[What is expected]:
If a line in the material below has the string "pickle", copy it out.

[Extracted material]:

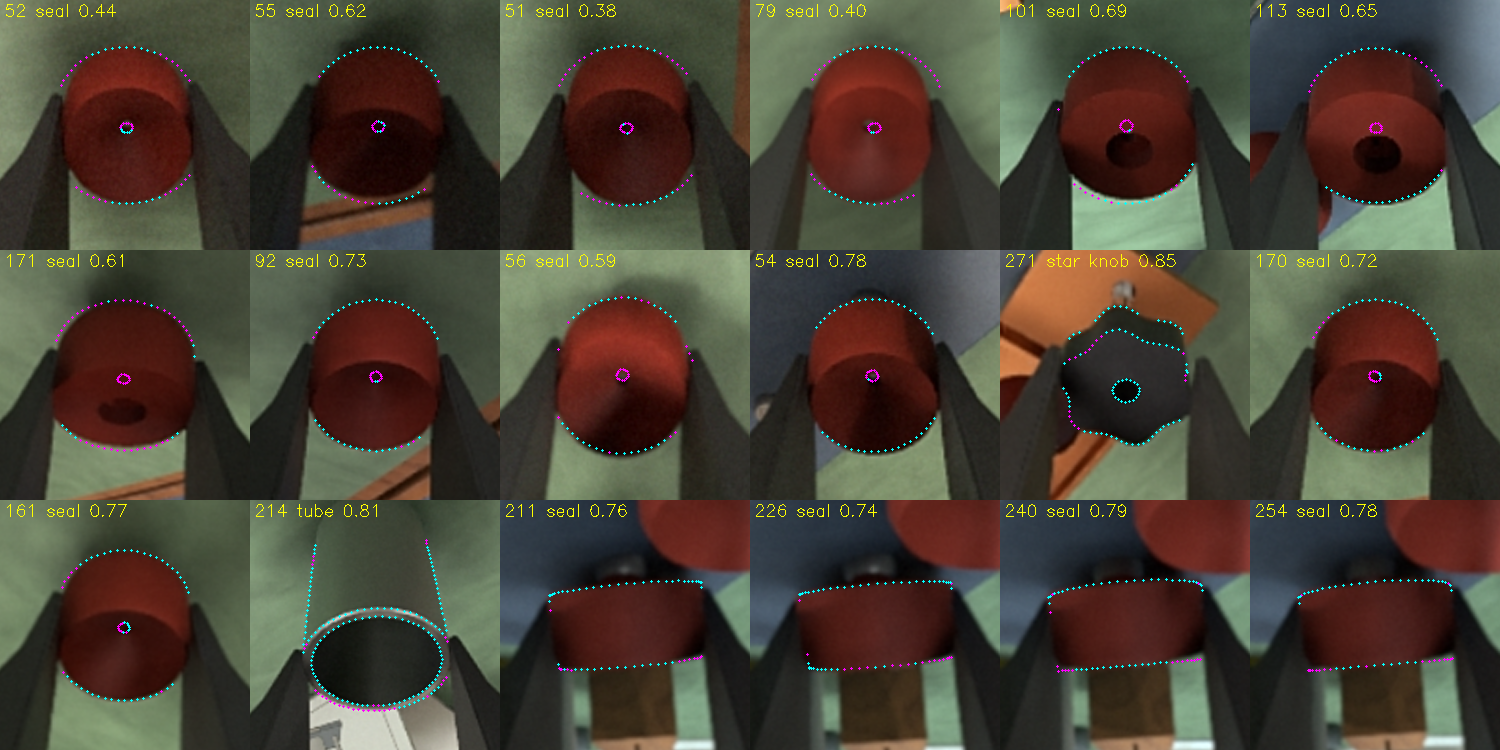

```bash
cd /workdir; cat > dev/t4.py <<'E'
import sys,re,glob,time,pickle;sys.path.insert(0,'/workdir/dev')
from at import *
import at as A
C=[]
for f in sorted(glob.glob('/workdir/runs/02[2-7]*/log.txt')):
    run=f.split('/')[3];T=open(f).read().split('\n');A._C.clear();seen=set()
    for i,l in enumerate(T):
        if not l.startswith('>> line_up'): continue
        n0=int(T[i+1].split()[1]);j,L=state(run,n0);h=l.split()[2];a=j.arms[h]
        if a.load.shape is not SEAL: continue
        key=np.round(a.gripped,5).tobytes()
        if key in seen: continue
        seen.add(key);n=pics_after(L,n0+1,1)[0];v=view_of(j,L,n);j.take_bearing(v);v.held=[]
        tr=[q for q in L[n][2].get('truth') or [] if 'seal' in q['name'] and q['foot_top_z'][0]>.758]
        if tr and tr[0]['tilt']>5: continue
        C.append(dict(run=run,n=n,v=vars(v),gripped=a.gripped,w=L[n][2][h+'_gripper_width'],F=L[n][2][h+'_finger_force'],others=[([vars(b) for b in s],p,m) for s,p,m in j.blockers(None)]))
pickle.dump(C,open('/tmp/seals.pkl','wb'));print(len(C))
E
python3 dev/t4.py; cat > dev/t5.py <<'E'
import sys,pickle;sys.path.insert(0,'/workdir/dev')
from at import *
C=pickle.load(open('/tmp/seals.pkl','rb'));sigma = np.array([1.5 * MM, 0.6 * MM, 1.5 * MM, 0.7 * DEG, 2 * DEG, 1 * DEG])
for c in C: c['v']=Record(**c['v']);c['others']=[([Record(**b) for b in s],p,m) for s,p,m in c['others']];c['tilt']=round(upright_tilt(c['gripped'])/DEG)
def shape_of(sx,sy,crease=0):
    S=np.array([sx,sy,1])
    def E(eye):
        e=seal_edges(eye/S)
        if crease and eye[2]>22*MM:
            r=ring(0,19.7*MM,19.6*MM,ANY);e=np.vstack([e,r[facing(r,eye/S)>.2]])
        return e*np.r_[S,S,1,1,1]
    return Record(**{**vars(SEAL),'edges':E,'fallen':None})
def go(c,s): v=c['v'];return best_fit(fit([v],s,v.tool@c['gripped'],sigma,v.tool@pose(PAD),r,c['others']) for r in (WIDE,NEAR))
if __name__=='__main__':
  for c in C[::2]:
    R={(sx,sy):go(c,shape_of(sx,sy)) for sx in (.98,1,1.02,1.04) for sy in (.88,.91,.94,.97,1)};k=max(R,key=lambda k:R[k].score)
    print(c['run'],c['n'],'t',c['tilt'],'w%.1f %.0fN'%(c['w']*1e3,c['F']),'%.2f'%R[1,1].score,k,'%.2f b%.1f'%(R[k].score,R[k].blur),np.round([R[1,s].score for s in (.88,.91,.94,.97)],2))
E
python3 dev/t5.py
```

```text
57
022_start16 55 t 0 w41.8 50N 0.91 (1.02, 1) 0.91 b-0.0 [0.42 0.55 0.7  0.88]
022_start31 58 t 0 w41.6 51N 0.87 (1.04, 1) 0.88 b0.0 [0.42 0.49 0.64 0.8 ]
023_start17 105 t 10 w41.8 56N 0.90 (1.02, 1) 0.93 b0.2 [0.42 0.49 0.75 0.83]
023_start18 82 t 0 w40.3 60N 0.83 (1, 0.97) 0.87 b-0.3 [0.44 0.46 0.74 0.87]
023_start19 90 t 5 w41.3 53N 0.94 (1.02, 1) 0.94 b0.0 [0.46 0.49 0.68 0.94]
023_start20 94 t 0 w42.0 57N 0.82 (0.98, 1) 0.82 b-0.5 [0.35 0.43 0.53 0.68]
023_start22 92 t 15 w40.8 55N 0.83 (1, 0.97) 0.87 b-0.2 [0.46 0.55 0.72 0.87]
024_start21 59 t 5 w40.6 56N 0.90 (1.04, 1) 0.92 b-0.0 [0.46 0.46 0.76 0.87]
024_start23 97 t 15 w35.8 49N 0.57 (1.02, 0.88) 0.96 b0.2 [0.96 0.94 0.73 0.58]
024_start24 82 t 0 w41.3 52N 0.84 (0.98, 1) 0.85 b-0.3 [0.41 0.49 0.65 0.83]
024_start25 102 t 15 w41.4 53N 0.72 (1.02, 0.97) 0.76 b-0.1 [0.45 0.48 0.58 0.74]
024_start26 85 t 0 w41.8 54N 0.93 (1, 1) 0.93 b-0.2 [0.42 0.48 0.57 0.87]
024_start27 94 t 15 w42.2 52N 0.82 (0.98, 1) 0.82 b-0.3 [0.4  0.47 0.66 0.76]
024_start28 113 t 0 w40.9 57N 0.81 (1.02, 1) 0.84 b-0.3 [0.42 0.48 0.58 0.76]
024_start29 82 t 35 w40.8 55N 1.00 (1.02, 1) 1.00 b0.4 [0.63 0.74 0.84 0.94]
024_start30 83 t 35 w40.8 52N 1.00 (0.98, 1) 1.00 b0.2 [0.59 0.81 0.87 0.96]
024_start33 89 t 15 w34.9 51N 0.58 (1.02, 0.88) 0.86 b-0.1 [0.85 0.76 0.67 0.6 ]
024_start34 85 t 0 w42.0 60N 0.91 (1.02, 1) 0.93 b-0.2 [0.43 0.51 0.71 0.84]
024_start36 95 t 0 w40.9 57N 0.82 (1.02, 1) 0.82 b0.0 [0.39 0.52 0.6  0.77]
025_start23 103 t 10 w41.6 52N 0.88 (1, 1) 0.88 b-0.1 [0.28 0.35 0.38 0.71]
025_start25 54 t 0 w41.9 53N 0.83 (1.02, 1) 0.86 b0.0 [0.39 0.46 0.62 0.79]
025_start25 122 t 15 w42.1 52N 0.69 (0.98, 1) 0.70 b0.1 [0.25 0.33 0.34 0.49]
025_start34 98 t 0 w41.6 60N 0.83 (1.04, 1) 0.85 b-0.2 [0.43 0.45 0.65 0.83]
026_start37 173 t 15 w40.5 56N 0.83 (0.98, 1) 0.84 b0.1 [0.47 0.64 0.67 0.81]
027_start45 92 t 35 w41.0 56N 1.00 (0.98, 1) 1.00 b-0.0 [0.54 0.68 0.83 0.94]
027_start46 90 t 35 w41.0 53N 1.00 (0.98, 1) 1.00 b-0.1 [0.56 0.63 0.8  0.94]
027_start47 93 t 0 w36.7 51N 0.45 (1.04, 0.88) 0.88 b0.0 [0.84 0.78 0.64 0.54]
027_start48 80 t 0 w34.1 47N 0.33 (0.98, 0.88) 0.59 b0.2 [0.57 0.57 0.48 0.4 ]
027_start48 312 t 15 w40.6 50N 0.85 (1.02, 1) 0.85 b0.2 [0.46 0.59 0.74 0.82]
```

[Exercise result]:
import sys,re,glob,time,pickle;sys.path.insert(0,'/workdir/dev')
pickle.dump(C,open('/tmp/seals.pkl','wb'));print(len(C))
import sys,pickle;sys.path.insert(0,'/workdir/dev')
C=pickle.load(open('/tmp/seals.pkl','rb'));sigma = np.array([1.5 * MM, 0.6 * MM, 1.5 * MM, 0.7 * DEG, 2 * DEG, 1 * DEG])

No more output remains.